Under the gun: Here’s what to do

If you suspect a distributed denial-of-service attack is under way, reconfigure your network for real-time capture of packet traffic, then log the traffic. An intrusion detection system can do this.

In a limited data sample, you likely will see either large fragments of improperly formed packets aimed at any server port or large User Datagram Protocol packets aimed at some nonexistent port. You also might see Internet Control Message Protocol debris from large-packet ping commands.

It’s likely your local router and firewall can discard this garbage, keeping it out of your main Web servers. But the data flood will still block legitimate traffic by using up bandwidth. Your true bandwidth is the limit of what your routers can handle.

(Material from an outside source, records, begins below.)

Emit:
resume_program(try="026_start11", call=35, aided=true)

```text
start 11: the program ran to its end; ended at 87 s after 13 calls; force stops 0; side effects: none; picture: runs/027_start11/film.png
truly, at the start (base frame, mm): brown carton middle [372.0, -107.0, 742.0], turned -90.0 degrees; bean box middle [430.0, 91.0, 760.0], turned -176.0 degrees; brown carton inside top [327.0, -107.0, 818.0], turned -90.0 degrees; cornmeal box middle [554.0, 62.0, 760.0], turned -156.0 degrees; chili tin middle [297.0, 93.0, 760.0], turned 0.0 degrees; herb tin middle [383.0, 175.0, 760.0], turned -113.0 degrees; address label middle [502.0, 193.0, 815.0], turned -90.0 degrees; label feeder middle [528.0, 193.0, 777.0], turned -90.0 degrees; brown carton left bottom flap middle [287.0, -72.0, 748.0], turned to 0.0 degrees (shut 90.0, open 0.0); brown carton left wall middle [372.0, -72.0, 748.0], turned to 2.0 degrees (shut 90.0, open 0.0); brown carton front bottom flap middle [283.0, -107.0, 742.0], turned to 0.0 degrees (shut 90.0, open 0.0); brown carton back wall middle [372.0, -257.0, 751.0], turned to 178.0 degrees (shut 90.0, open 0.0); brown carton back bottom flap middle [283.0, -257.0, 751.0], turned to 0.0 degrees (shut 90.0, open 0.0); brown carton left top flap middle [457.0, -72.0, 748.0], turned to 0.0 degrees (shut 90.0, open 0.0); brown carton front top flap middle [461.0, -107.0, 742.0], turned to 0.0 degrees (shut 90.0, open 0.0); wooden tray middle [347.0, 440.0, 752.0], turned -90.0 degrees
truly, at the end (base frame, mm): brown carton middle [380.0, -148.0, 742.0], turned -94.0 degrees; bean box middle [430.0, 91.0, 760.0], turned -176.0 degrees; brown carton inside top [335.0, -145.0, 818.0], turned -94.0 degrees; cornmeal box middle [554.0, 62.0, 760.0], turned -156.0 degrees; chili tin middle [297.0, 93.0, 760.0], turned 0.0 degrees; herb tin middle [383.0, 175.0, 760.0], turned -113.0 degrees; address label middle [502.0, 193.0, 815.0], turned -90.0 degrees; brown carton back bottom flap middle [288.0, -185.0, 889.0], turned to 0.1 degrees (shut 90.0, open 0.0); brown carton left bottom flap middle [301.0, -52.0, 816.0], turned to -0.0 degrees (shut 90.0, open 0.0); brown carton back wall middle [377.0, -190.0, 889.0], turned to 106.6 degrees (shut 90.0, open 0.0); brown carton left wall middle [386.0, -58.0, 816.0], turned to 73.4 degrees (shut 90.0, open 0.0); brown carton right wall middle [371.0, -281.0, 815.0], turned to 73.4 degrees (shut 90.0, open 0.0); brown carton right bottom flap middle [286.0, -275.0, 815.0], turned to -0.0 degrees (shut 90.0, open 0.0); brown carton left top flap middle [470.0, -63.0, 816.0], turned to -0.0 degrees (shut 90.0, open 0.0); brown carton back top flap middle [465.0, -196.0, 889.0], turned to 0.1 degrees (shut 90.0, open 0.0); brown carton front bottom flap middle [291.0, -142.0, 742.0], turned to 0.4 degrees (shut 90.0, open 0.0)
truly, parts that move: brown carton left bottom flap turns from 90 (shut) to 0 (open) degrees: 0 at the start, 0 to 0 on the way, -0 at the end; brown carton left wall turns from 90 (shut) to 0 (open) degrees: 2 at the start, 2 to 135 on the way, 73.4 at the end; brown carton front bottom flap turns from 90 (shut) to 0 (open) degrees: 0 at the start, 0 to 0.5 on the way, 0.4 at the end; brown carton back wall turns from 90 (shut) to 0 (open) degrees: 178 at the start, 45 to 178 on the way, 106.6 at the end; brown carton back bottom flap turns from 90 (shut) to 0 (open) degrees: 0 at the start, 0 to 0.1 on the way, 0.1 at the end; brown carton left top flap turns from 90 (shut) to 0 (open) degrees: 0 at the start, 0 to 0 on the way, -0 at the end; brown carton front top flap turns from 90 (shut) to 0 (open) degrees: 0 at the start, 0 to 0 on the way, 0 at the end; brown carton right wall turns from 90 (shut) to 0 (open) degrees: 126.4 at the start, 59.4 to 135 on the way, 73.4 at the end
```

The best place to filter out bad packets is before they leave the router of your main Internet connection. You should have a 24-hour engineering contact there, and keep the phone numbers handy.

Apply filters

A secondary and quicker solution is to install a traffic-limiting intrusion detection system, but it can’t be done after an attack has begun.

Show the provider your analysis of the attack pattern, then ask for filters to be applied for specific UDP and ICMP traffic shown in your analysis.

This should reopen your connection while you work with the provider to try to trace the bad traffic further upstream.

The only real way to trace spoofed traffic upstream is to hop from router to router, involving other network administrators. This is a lengthy effort.

Generally speaking, distributed service denial attacks die out over time as other sites shut down their compromised servers. The flow gets shut off before traffic can be traced all the way back to the source.